Students march in cities in southern Iraq in support of October Revolution

MENA

Published: 2020-10-29 17:49

Last Updated: 2024-04-19 00:35


Students march in cities in southern Iraq in support of October Revolution
Students march in cities in southern Iraq in support of October Revolution

Dozens of Iraqi students held a march Thursday in Karbala, which comes after similar student movements in other cities in the south of the country in the past two days, in support of the protest movement that began a year ago.

Students marched on the streets of Karbala, waving banners, Iraqi flags and pictures of activists who died in last year's protests, chanting the slogan "This is your youth, oh homeland" and "Above your voice, oh homeland not louder."

"Today the student tide is not demanding anything for his personal interest, but for the sake of the nation," student Muhammad al-Kinani (25 years old) told France Presse.
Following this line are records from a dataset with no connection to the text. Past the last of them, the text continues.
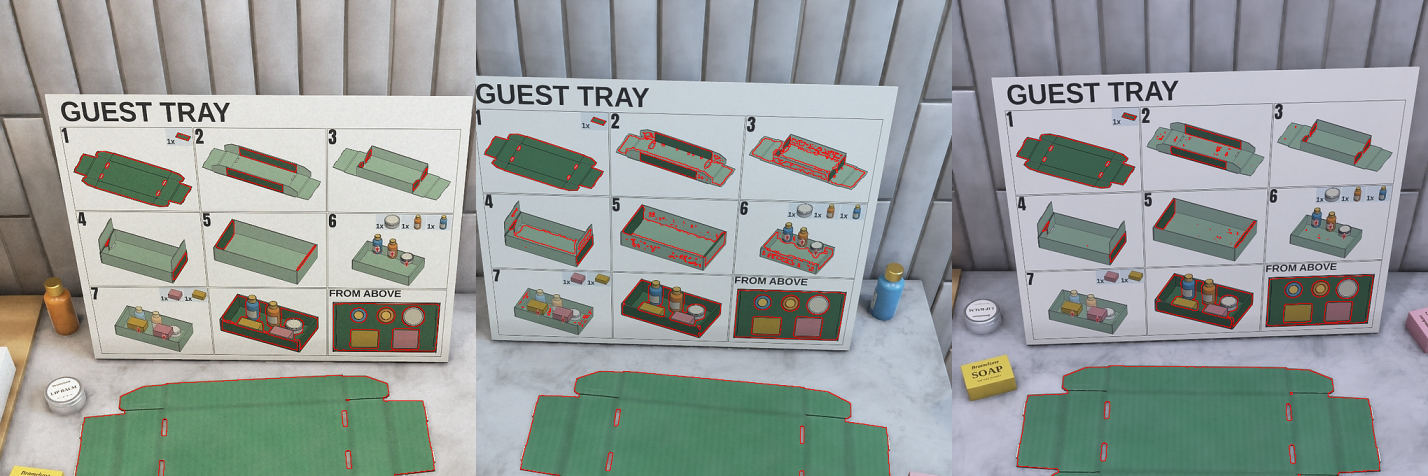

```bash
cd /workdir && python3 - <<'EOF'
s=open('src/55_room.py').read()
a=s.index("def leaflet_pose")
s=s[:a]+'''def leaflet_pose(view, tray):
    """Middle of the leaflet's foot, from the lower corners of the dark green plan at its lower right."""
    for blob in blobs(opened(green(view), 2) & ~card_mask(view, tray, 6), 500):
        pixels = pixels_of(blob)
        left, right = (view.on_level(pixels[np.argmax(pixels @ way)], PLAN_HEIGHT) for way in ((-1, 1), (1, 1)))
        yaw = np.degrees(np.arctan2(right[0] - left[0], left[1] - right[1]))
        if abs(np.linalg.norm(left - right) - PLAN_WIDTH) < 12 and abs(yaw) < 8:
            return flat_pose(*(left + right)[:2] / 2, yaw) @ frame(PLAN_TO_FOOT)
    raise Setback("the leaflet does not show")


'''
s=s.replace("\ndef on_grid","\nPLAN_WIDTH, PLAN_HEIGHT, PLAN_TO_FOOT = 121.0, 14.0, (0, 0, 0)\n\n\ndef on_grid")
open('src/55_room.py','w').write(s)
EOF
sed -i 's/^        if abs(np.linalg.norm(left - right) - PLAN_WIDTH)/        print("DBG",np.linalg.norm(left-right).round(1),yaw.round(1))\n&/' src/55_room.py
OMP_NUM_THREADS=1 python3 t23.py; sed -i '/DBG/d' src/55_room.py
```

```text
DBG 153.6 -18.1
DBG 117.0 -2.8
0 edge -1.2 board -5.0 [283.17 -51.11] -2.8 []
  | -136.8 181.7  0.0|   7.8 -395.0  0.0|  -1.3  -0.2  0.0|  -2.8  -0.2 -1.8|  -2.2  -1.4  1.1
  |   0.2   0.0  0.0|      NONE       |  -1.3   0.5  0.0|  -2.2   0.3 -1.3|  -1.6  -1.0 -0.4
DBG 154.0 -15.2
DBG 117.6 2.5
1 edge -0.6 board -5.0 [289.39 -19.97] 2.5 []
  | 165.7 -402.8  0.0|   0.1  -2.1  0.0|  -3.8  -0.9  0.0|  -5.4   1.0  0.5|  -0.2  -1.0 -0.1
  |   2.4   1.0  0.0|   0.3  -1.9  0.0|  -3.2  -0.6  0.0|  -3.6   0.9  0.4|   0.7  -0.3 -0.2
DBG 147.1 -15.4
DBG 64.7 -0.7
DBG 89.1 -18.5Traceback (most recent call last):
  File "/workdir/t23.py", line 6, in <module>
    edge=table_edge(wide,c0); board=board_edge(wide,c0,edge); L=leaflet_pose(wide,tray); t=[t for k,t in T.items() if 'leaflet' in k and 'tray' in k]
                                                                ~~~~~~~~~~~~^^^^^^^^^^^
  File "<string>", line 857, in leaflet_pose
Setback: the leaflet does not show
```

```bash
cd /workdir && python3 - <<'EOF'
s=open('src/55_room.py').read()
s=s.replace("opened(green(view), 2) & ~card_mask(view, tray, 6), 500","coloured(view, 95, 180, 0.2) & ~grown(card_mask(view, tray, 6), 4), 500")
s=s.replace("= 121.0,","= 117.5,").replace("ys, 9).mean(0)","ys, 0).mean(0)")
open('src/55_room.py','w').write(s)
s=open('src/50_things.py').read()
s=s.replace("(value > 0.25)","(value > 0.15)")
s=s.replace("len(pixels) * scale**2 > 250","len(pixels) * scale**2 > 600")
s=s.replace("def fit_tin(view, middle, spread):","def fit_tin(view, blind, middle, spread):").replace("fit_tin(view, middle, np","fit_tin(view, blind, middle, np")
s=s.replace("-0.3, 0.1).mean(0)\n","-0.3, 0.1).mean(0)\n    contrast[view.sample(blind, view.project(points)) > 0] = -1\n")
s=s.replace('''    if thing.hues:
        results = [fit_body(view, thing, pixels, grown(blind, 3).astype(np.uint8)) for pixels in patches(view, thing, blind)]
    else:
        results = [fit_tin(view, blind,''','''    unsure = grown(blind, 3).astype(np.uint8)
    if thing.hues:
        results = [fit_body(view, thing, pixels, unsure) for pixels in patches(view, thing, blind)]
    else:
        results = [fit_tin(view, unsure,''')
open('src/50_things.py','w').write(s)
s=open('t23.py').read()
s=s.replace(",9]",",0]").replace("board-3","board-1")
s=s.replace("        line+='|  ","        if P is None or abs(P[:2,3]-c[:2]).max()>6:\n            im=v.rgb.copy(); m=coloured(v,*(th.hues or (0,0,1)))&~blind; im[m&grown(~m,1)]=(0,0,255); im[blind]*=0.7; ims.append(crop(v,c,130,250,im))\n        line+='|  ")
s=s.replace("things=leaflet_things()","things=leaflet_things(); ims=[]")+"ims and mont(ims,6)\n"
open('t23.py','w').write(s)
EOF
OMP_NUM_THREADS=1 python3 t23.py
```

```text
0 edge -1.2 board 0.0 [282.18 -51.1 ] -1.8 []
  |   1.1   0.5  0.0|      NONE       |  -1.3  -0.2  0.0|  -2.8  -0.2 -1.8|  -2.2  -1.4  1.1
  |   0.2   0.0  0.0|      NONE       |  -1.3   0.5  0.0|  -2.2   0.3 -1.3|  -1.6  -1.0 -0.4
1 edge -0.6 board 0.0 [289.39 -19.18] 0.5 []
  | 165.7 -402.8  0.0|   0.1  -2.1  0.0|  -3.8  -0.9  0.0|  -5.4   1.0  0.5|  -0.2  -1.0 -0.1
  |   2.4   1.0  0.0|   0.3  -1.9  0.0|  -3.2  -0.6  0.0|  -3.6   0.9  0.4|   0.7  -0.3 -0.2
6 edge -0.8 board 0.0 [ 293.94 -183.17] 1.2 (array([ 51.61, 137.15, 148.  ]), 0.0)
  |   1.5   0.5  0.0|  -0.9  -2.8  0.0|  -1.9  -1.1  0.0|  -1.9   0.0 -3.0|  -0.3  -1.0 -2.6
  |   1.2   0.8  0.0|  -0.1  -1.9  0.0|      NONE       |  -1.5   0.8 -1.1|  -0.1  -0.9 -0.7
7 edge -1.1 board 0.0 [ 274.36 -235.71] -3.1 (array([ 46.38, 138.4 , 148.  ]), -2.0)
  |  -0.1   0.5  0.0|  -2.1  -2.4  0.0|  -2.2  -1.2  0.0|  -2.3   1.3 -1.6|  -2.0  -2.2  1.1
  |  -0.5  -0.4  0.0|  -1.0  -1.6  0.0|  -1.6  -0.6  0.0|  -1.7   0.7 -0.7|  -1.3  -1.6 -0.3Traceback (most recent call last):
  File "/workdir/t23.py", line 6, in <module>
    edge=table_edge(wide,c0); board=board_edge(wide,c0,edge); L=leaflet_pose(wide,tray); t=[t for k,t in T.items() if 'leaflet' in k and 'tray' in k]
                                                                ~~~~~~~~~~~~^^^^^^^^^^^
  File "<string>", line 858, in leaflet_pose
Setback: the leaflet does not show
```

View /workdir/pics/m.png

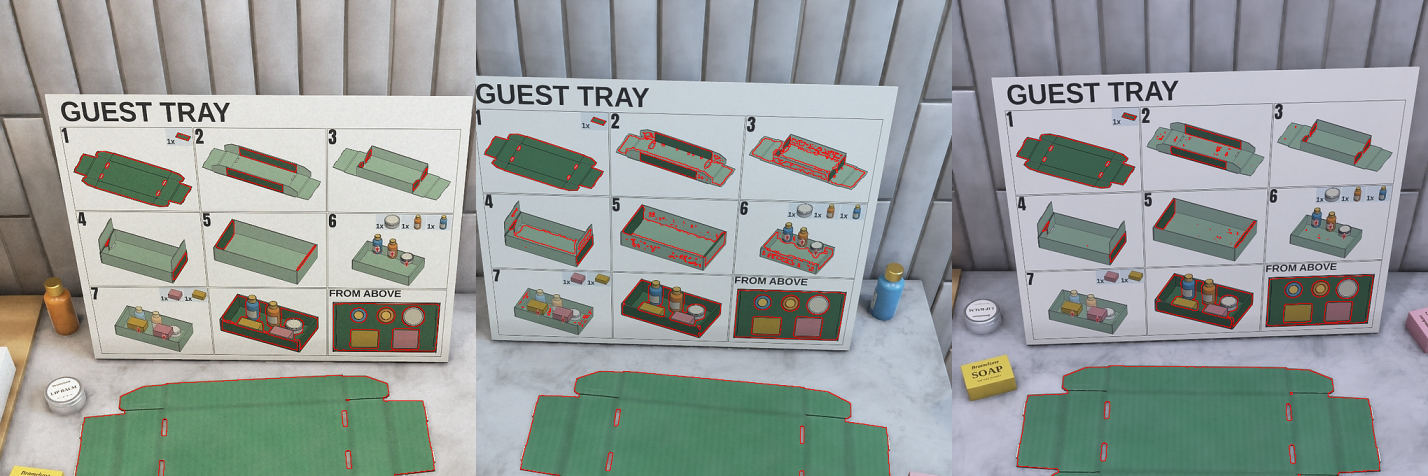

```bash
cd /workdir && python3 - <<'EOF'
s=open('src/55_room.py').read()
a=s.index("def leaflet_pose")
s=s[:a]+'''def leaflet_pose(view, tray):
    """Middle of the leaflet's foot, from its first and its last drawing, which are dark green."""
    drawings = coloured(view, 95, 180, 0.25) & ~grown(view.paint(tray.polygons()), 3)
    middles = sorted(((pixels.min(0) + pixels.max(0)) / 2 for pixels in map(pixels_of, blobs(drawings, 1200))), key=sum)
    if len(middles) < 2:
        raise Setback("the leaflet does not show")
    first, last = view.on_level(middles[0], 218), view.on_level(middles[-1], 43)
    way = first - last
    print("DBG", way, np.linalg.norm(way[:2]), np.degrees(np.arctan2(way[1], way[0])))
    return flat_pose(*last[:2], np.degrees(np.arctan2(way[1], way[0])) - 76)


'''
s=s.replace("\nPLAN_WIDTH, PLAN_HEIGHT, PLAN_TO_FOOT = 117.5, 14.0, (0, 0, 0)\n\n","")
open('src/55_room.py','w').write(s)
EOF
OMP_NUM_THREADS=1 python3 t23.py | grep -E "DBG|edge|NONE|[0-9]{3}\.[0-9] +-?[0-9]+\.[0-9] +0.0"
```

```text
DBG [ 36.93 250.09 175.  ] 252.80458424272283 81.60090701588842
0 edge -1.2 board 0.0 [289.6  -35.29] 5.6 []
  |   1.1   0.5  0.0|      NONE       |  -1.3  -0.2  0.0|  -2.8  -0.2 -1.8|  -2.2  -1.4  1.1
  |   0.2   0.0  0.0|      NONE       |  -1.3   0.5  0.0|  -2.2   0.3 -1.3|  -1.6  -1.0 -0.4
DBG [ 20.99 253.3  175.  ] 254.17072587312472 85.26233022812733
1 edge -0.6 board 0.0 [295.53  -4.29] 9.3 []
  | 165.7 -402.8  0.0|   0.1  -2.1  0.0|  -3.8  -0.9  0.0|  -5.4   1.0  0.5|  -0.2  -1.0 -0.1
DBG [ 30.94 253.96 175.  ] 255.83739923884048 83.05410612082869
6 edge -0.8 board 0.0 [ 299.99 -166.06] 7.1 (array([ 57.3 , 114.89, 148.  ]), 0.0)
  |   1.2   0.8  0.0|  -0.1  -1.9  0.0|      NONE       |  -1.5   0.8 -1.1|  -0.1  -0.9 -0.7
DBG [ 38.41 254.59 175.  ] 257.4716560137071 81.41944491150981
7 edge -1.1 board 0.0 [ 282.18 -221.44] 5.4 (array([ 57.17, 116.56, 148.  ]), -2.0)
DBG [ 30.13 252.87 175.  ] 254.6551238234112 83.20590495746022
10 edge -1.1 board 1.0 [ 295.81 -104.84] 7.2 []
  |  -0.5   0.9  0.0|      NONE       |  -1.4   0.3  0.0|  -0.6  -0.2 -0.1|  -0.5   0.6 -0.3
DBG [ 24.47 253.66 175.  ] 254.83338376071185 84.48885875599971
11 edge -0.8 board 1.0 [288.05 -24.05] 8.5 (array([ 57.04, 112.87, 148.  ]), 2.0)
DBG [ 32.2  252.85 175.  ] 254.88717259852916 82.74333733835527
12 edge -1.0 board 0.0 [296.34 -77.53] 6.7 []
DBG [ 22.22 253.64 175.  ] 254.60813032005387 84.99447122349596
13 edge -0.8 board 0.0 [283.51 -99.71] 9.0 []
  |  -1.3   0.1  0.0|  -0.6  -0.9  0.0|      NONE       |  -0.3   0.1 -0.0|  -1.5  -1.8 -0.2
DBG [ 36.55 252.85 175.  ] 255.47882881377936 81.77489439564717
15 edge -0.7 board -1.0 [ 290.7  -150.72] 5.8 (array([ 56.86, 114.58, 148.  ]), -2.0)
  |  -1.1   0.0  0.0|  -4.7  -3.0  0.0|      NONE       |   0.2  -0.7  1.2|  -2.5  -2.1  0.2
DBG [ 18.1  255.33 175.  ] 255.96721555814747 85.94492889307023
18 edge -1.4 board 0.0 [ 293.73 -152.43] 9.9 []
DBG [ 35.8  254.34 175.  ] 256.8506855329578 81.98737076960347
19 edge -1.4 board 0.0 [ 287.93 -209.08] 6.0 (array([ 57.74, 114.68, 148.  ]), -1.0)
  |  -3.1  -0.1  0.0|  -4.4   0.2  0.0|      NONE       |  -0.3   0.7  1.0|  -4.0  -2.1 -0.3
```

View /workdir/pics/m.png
These are the well-known demands of an individual election law and accountability for the killers of the demonstrators.

The new government, formed in May, pledged to hold early elections in June based on a new electoral law, but observers believe that holding them on this date is difficult to achieve.

Wednesday, students from the universities of Nasiriyah and Diwaniyah in southern Iraq also marched similarly.

"We went out today to confirm the strength and continuity of the uprising and its being the main path for change and to recover a homeland shared by the corrupt parties," said Ali Saad from Nasiriyah, a pharmacy student.

Thousands of Iraqis demonstrated Sunday on the first anniversary of the "October Revolution" that was sparked last year to demand a change in the political class as it was unable to address social crises, especially unemployment among the youth, before it turned into a bloodbath, killing more than 600 protesters and wounding 30,000.

In an indication of the decline in the intensity of the demonstrations, during the past two days the authorities reopened major roads in the capital, Baghdad, which were closed a year ago due to the protests.

But for Alaa Al-Saadi, a professor at Al-Diwaniyah University in southern Iraq, who was participating in the demonstration in Baghdad, "raising some tents from the protest squares ... does not mean that the revolution has ended.”

During the protests last year, students played a pioneering role in strikes, pitching tents and organizing rallies in support of the movement.

More than 60 percent of Iraq's 40 million people are under 25.